Religion is the precursor to law. If you are a law-abiding citizen, you are religious.
Want to abolish religion? No problem; just stop eating anything that was grown on a farm. Are rules that restrict our animal impulses useful? Only if you’re not prepared to go feral.
Since man saw lightening from his cave there have been God’s and “worship” of those Gods. I feel the word religion is actually quite new when the complete evolution of mankind is taken into account. Worship however began with that first sighted lightening strike. To study that evolution from worship and fear of the unexplainable and fearsomely unexplainable for every tribe of human across the globe.

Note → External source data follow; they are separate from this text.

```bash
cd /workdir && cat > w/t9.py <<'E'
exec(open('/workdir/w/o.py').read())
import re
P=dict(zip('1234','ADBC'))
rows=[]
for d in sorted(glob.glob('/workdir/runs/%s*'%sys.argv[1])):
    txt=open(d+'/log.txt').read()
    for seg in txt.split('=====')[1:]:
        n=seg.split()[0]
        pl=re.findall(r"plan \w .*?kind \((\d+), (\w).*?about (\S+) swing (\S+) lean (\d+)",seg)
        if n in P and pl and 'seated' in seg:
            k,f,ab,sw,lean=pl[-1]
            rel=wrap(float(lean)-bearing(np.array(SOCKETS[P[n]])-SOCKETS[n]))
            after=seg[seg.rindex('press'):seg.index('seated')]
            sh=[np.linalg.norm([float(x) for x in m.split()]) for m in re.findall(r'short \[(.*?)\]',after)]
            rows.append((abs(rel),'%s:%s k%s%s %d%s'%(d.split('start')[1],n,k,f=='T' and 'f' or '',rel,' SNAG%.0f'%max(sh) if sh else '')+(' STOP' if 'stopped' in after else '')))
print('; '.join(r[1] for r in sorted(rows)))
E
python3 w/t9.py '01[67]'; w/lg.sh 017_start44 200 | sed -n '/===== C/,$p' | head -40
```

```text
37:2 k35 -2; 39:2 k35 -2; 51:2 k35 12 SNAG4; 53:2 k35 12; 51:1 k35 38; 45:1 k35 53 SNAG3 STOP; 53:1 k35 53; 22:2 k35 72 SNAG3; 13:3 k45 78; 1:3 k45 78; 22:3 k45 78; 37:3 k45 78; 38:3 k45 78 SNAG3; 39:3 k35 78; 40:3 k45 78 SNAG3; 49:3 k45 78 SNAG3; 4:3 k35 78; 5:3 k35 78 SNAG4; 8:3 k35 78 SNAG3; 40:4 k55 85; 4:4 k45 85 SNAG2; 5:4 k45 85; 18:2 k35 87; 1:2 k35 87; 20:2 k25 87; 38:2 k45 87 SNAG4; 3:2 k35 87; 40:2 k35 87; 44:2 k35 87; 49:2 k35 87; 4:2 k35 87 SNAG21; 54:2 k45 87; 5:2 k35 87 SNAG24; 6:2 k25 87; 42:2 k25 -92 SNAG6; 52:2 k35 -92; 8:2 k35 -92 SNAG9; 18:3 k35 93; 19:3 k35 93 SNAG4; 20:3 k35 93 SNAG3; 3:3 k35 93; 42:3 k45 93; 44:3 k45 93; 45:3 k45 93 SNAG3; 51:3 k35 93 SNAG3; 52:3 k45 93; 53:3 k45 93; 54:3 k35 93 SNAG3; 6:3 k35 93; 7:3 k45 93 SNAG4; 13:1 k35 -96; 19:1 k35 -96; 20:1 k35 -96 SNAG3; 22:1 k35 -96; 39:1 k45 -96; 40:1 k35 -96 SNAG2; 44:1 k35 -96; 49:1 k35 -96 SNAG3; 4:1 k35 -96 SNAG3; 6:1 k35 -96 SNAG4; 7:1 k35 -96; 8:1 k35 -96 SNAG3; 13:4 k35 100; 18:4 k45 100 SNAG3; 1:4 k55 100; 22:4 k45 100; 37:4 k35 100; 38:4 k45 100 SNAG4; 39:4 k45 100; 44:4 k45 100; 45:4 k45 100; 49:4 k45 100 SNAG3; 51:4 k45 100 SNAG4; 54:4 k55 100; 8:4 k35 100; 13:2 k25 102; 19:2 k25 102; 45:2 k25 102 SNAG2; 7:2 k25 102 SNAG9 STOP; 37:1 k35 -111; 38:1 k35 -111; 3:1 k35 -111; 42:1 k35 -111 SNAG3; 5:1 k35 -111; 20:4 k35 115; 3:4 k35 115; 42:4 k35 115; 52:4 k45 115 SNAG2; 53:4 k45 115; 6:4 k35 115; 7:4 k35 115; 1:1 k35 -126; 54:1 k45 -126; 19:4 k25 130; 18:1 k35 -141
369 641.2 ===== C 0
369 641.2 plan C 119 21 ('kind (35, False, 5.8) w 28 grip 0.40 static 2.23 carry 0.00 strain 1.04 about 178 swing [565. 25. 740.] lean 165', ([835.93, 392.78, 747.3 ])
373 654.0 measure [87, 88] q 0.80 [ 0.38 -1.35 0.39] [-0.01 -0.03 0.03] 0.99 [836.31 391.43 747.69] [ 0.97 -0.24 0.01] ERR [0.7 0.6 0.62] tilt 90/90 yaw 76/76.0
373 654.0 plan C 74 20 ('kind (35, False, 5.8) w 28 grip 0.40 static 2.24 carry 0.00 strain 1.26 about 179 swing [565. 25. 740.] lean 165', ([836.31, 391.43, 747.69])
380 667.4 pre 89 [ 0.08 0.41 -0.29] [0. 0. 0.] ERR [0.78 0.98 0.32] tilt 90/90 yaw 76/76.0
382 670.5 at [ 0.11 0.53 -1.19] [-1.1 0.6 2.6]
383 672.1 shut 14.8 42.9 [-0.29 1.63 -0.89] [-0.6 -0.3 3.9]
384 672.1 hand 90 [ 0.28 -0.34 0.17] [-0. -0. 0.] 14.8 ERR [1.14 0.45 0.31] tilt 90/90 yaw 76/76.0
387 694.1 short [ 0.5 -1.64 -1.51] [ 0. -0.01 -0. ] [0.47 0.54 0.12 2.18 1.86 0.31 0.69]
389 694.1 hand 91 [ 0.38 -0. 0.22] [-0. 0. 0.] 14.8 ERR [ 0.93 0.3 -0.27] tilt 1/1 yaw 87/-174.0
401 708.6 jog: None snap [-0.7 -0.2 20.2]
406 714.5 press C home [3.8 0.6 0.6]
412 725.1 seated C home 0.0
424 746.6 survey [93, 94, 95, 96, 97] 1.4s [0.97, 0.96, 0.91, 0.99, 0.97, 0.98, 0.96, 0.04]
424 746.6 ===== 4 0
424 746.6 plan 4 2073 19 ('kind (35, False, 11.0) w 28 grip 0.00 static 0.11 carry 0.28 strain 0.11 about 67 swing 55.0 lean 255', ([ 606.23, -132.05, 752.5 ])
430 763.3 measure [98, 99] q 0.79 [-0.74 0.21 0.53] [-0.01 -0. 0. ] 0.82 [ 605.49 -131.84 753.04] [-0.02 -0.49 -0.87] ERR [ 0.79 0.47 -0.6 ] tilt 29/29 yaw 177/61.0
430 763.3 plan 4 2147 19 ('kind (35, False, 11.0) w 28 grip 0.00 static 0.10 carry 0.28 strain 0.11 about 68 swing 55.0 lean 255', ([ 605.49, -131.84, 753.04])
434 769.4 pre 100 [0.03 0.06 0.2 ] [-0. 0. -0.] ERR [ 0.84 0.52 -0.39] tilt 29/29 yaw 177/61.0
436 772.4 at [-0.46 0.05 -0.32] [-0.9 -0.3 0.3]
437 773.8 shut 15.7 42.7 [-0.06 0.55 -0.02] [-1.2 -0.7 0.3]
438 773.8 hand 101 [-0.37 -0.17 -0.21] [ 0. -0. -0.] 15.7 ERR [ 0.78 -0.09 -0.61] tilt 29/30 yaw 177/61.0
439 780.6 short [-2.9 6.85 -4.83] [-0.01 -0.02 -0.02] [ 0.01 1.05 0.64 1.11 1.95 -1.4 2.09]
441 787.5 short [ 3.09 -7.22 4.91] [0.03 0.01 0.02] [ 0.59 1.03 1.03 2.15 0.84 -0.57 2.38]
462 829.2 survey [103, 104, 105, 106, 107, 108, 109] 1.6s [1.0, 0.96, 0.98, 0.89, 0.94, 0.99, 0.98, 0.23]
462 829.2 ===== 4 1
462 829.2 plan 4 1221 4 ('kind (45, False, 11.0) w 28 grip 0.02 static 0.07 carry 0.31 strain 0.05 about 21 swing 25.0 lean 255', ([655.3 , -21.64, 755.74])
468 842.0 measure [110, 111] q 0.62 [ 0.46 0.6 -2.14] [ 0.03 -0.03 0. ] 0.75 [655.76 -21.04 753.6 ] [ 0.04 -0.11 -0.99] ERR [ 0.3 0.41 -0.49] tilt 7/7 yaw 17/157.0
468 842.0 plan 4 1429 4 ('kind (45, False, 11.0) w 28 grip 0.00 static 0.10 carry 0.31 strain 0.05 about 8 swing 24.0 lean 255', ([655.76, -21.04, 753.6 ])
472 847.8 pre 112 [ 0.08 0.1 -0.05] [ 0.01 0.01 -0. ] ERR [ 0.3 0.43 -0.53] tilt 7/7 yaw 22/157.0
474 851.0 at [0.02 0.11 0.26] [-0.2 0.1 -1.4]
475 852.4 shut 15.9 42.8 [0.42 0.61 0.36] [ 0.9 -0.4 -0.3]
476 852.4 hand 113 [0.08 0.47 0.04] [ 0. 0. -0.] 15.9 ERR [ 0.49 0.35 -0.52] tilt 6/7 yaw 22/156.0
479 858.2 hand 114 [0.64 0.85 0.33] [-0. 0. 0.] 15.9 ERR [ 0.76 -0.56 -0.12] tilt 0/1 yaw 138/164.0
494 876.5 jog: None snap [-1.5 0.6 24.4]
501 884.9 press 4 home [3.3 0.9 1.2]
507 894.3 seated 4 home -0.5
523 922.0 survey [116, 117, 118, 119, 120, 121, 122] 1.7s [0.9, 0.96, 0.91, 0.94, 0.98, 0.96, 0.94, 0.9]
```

Worship rather than a particular religion has been with man since the dawning. Personally my belief did not move from simple worship into unified religions until politics and control were felt necessary to shall we say enslave the multitudes into believing one way or another and forced translation and practice of these Religions. To simplify it you only need to look back on European history when one Monarch proclaimed a Protestant law so Catholics were killed simply to have the next Dynasty say they must be Christian and kill the Protestants. This holds true for ever country from the beginning of established faith to rule over and encompass what was simply worship. From the clan worshipping the first strength of lightning to Billions worshipping “under organized rule” a man on a cross. As the Old Testament and Ten Commandments state Thou shalt not worship False Idols then by that respect the symbol of Mary and crucifixes are false idols. Christianity cannot meld the Old Testament to the Bible as they are completely different belief systems yet they do anyway. China, India, South America, The Middle East. All began with worship derived of fear in something greater and in-explainable. Now we have a melting pot that spews, possession hatred and fear in the name of one God against another. We have evolved from sharing our beliefs to being tethered by them. There will always be the unexplainable but the one new idol will be technology for to take earthly religion into colonies on Mars would simply continue the wars in the name of different perception of God.